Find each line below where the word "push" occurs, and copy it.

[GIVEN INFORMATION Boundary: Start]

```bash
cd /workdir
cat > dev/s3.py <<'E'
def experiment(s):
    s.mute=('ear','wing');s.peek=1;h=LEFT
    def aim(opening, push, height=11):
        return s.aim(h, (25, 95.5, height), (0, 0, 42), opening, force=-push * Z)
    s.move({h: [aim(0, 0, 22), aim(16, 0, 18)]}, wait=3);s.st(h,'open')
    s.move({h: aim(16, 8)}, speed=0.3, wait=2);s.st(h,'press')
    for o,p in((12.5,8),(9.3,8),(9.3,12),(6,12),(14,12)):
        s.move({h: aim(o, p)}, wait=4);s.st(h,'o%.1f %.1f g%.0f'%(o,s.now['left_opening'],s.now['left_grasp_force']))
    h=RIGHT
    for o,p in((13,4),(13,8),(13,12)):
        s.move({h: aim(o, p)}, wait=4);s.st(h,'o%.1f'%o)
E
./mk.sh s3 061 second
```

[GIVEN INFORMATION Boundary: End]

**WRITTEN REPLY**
    def aim(opening, push, height=11):
        return s.aim(h, (25, 95.5, height), (0, 0, 42), opening, force=-push * Z)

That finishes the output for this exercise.